Guilde de Saint-Luc
Une guilde de Saint-Luc ou gilde de saint Luc[1] (aussi appelée corporation, confrérie ou compagnie de Saint-Luc) est une organisation corporative strictement réglementée de peintres, de graveurs, de sculpteurs et d'imprimeurs de la Renaissance, active depuis le XIVe siècle en Italie (Florence), aux Pays-Bas (Bruges, Anvers, Utrecht, Delft ou Leyde), les pays rhénans et la France. Ces guildes prennent ce nom en référence à saint Luc l'évangéliste, le saint patron des peintres. Dans certaines villes, comme à Anvers, un très grand nombre de métiers artistiques y sont représentés, tandis qu'à d'autres endroits comme Bruxelles, elles réunissent uniquement les peintres. Les autres métiers artistiques se retrouvent alors au sein d'autres confréries, sous la protection d'autres saints patrons.
Albrecht Dürer décrit dans son Journal de voyage[2] le festin organisé en son honneur par la guilde de Saint-Luc d'Anvers :
« Quand on me conduisit à table, la foule des invités faisait la haie, comme pour un grand seigneur… Et, tandis que je siègeais ainsi à la place d'honneur, entra avec deux serviteurs le représentant du conseil de ville qui me donna quatre cruches de vin… Et vint ensuite Maître Pierre, charpentier de la Ville, qui m'offrit deux cruches de vin et ses compliments les plus courtois… Et tard dans la nuit, on me reconduisit solennellement aux flambeaux. »
— Rapporté par Erwin Panofsky dans La Vie et l'Art d'Albrecht Dürer[3].
Les guildes économiques connaissent un essor important dans les Pays-Bas dès le Moyen Âge, mais les guildes de Saint-Luc (en néerlandais Sint-Lucasgilde) à vocation artistique se développent plus tardivement, au début du XIVe siècle. Sous l'impulsion du commerce avec les nouvelles contrées d'Amérique, les villes flamandes deviennent d'importantes places commerciales. Anvers supplante alors Bruges et Bruxelles et s'enrichit rapidement grâce au commerce des épices (un comptoir portugais est ouvert en 1515) et le marché d'objets d'art et de luxe. D'importantes familles de commerçants et de banquiers, tels les Fugger et les Médicis, y ouvrent des bureaux et sont d'importants mécènes pour les artistes locaux.
Organisation
Pour être admis dans une guilde, il fallait être en possession de ses droits de citoyen et avoir une propriété dans la ville. Les candidats au titre de maître, condition indispensable pour accéder à des postes importants au sein de la guilde et aux commandes les plus lucratives, devaient en outre être mariés. Lors de son admission, l'artiste recevait généralement une commande importante (par exemple un retable) du doyen de la guilde[4].

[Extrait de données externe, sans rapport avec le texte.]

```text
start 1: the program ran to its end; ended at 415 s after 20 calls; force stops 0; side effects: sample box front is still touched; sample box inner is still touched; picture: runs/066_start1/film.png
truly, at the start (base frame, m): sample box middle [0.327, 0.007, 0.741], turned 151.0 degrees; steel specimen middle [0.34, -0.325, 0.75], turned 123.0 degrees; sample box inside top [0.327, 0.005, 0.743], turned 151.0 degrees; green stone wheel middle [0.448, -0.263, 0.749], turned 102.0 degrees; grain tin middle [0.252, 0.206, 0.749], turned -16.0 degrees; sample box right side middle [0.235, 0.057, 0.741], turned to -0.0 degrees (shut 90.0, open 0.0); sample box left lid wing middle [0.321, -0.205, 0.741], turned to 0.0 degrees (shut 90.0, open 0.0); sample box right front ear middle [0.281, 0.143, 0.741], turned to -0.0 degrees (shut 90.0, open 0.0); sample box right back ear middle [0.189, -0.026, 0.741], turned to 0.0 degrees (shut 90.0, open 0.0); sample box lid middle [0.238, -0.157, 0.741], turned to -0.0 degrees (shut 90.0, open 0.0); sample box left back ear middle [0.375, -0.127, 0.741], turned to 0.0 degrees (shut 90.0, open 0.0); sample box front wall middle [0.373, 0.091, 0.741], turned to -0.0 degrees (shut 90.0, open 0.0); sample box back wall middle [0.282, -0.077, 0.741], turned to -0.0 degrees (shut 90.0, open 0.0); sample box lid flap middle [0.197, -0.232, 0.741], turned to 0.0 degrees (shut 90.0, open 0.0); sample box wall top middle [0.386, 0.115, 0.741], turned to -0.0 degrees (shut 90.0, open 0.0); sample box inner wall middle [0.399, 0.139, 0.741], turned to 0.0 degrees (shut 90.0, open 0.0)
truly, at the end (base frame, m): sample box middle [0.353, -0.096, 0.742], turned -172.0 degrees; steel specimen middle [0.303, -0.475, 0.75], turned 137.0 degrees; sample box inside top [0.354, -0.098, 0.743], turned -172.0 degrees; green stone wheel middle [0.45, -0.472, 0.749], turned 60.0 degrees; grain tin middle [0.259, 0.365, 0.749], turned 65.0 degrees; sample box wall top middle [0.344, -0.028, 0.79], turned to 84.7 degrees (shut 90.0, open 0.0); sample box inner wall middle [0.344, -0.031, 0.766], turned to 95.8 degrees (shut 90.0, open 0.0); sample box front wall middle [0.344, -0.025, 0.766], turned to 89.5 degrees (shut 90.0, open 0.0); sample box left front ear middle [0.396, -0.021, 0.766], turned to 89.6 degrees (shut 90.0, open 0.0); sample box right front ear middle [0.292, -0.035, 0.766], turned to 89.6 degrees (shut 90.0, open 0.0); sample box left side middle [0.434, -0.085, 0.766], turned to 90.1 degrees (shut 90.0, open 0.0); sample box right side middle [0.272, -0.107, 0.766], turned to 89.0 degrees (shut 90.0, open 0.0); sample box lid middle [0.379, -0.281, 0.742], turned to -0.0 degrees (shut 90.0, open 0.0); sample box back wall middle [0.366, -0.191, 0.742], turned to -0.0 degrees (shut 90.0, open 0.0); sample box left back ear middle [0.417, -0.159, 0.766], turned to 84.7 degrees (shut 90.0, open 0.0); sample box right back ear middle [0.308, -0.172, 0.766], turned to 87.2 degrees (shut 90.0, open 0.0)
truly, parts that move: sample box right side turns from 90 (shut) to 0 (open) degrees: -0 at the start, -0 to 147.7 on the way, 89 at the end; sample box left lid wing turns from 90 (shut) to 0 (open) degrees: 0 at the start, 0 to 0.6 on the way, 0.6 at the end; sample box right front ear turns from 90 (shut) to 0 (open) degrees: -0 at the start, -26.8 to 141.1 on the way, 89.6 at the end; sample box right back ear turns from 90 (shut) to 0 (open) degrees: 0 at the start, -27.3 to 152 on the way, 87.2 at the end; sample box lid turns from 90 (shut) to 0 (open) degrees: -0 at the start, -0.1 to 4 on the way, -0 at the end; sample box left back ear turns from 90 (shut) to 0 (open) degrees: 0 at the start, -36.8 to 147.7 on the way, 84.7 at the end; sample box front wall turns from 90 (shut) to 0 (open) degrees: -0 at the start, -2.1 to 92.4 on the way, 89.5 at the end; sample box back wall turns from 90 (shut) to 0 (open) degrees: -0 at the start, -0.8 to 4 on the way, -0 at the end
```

L'appartenance à une guilde signifiait pour les artistes une certaine sécurité à une époque d'instabilité économique, mais aussi de nouveaux défis. Pour la première fois, un marché de l'art se met en place, auquel seuls les maîtres patentés ont accès, et les artistes ont à affronter un public[5]. La guilde garantissait un soutien aux artistes locaux en excluant la concurrence et offrait la possibilité d'ouvrir un atelier avec des apprentis qui n'avaient pas le droit de signer leurs œuvres, celles-ci étant automatiquement propriété du professeur. Attenant à l'atelier se trouve une boutique, et des foires annuelles ont lieu où les artistes exposent leurs œuvres. À Anvers, ainsi que dans d'autres grandes villes du Sud des Pays-Bas, la guilde effectuait un contrôle de la qualité des œuvres, à l'issue duquel elles étaient marquées au fer. Cette marque permettait à l'acheteur européen d'être certain de retrouver la qualité des œuvres anversoises. Des courtiers spécialisés étaient chargés de la diffusion des œuvres en Europe.
La guilde offrait de plus certaines assurances sociales aux artistes, par exemple en cas d'indigence ou de maladie. La guilde réglait aussi certains aspects religieux à la mort de l'artiste, son enterrement et le soutien aux membres de sa famille.
Quelques guildes de Saint-Luc aux Pays-Bas et leurs membres
Anvers
La guilde de Saint-Luc d'Anvers est à l'image de la ville au XVe siècle, première place commerciale d'Europe et deuxième ville après Paris par le nombre de ses habitants, on y trouve notamment quelques-uns des principaux représentants de la Renaissance puis du baroque flamand.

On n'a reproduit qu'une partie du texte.